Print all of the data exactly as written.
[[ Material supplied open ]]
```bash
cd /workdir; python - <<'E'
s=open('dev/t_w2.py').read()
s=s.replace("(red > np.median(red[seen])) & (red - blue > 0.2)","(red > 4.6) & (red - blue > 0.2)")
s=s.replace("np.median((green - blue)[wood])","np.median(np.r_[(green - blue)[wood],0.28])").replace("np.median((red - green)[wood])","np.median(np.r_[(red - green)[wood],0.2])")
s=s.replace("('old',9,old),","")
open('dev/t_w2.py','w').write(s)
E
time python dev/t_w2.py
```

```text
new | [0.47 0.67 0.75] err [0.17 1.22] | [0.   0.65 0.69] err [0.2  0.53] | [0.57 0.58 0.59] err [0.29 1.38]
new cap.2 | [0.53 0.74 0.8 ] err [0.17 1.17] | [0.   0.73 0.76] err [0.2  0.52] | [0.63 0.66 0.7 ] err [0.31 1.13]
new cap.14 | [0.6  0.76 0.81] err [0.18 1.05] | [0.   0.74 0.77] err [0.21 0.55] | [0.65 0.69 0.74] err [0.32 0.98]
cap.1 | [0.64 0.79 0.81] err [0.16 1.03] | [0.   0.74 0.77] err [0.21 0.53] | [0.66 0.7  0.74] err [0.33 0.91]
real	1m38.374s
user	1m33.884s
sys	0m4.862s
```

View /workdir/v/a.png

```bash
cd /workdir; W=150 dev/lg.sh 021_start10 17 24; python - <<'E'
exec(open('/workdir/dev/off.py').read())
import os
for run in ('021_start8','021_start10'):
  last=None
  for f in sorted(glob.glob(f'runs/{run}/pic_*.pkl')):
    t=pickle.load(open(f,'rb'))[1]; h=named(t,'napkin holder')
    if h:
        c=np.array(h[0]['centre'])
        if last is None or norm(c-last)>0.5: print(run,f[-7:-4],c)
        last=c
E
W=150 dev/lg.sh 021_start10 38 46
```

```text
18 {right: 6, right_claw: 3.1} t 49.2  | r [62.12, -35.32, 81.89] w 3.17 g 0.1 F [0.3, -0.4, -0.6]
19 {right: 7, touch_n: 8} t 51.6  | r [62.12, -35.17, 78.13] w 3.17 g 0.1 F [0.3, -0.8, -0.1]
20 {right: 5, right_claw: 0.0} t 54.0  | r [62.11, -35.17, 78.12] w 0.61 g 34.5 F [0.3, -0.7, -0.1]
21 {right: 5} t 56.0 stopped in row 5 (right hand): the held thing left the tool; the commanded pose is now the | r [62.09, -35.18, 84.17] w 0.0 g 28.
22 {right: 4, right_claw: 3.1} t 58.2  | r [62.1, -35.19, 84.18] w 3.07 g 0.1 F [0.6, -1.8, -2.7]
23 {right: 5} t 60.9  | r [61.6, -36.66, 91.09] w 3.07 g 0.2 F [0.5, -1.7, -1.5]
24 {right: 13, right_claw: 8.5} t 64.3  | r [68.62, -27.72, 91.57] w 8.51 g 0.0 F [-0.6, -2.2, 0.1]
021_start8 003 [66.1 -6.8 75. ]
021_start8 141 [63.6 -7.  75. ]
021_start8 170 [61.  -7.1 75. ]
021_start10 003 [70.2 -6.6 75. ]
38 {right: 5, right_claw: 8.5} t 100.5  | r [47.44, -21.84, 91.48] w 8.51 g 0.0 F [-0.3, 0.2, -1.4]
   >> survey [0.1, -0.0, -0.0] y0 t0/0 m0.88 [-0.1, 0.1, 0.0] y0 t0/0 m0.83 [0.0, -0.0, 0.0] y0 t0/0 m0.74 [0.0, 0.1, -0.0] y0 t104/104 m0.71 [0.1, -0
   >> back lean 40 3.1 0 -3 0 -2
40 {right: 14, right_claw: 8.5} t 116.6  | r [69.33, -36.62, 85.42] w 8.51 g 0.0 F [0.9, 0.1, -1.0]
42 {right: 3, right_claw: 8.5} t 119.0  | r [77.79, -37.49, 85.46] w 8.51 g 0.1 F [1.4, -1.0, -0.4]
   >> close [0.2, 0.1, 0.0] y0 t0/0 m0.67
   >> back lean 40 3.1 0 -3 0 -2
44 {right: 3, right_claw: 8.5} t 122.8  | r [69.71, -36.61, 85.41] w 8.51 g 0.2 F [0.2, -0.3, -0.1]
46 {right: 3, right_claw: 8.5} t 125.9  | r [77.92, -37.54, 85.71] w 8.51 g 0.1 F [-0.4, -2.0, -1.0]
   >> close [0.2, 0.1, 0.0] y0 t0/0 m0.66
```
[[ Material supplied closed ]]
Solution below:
```bash
cd /workdir; python - <<'E'
s=open('dev/t_w2.py').read()
s=s.replace("(red > np.median(red[seen])) & (red - blue > 0.2)","(red > 4.6) & (red - blue > 0.2)")
s=s.replace("np.median((green - blue)[wood])","np.median(np.r_[(green - blue)[wood],0.28])").replace("np.median((red - green)[wood])","np.median(np.r_[(red - green)[wood],0.2])")
s=s.replace("('old',9,old),","")
open('dev/t_w2.py','w').write(s)
E
time python dev/t_w2.py
```

```text
new | [0.47 0.67 0.75] err [0.17 1.22] | [0.   0.65 0.69] err [0.2  0.53] | [0.57 0.58 0.59] err [0.29 1.38]
new cap.2 | [0.53 0.74 0.8 ] err [0.17 1.17] | [0.   0.73 0.76] err [0.2  0.52] | [0.63 0.66 0.7 ] err [0.31 1.13]
new cap.14 | [0.6  0.76 0.81] err [0.18 1.05] | [0.   0.74 0.77] err [0.21 0.55] | [0.65 0.69 0.74] err [0.32 0.98]
cap.1 | [0.64 0.79 0.81] err [0.16 1.03] | [0.   0.74 0.77] err [0.21 0.53] | [0.66 0.7  0.74] err [0.33 0.91]
real	1m38.374s
user	1m33.884s
sys	0m4.862s
```

View /workdir/v/a.png

```bash
cd /workdir; W=150 dev/lg.sh 021_start10 17 24; python - <<'E'
exec(open('/workdir/dev/off.py').read())
import os
for run in ('021_start8','021_start10'):
  last=None
  for f in sorted(glob.glob(f'runs/{run}/pic_*.pkl')):
    t=pickle.load(open(f,'rb'))[1]; h=named(t,'napkin holder')
    if h:
        c=np.array(h[0]['centre'])
        if last is None or norm(c-last)>0.5: print(run,f[-7:-4],c)
        last=c
E
W=150 dev/lg.sh 021_start10 38 46
```

```text
18 {right: 6, right_claw: 3.1} t 49.2  | r [62.12, -35.32, 81.89] w 3.17 g 0.1 F [0.3, -0.4, -0.6]
19 {right: 7, touch_n: 8} t 51.6  | r [62.12, -35.17, 78.13] w 3.17 g 0.1 F [0.3, -0.8, -0.1]
20 {right: 5, right_claw: 0.0} t 54.0  | r [62.11, -35.17, 78.12] w 0.61 g 34.5 F [0.3, -0.7, -0.1]
21 {right: 5} t 56.0 stopped in row 5 (right hand): the held thing left the tool; the commanded pose is now the | r [62.09, -35.18, 84.17] w 0.0 g 28.
22 {right: 4, right_claw: 3.1} t 58.2  | r [62.1, -35.19, 84.18] w 3.07 g 0.1 F [0.6, -1.8, -2.7]
23 {right: 5} t 60.9  | r [61.6, -36.66, 91.09] w 3.07 g 0.2 F [0.5, -1.7, -1.5]
24 {right: 13, right_claw: 8.5} t 64.3  | r [68.62, -27.72, 91.57] w 8.51 g 0.0 F [-0.6, -2.2, 0.1]
021_start8 003 [66.1 -6.8 75. ]
021_start8 141 [63.6 -7.  75. ]
021_start8 170 [61.  -7.1 75. ]
021_start10 003 [70.2 -6.6 75. ]
38 {right: 5, right_claw: 8.5} t 100.5  | r [47.44, -21.84, 91.48] w 8.51 g 0.0 F [-0.3, 0.2, -1.4]
   >> survey [0.1, -0.0, -0.0] y0 t0/0 m0.88 [-0.1, 0.1, 0.0] y0 t0/0 m0.83 [0.0, -0.0, 0.0] y0 t0/0 m0.74 [0.0, 0.1, -0.0] y0 t104/104 m0.71 [0.1, -0
   >> back lean 40 3.1 0 -3 0 -2
40 {right: 14, right_claw: 8.5} t 116.6  | r [69.33, -36.62, 85.42] w 8.51 g 0.0 F [0.9, 0.1, -1.0]
42 {right: 3, right_claw: 8.5} t 119.0  | r [77.79, -37.49, 85.46] w 8.51 g 0.1 F [1.4, -1.0, -0.4]
   >> close [0.2, 0.1, 0.0] y0 t0/0 m0.67
   >> back lean 40 3.1 0 -3 0 -2
44 {right: 3, right_claw: 8.5} t 122.8  | r [69.71, -36.61, 85.41] w 8.51 g 0.2 F [0.2, -0.3, -0.1]
46 {right: 3, right_claw: 8.5} t 125.9  | r [77.92, -37.54, 85.71] w 8.51 g 0.1 F [-0.4, -2.0, -1.0]
   >> close [0.2, 0.1, 0.0] y0 t0/0 m0.66
```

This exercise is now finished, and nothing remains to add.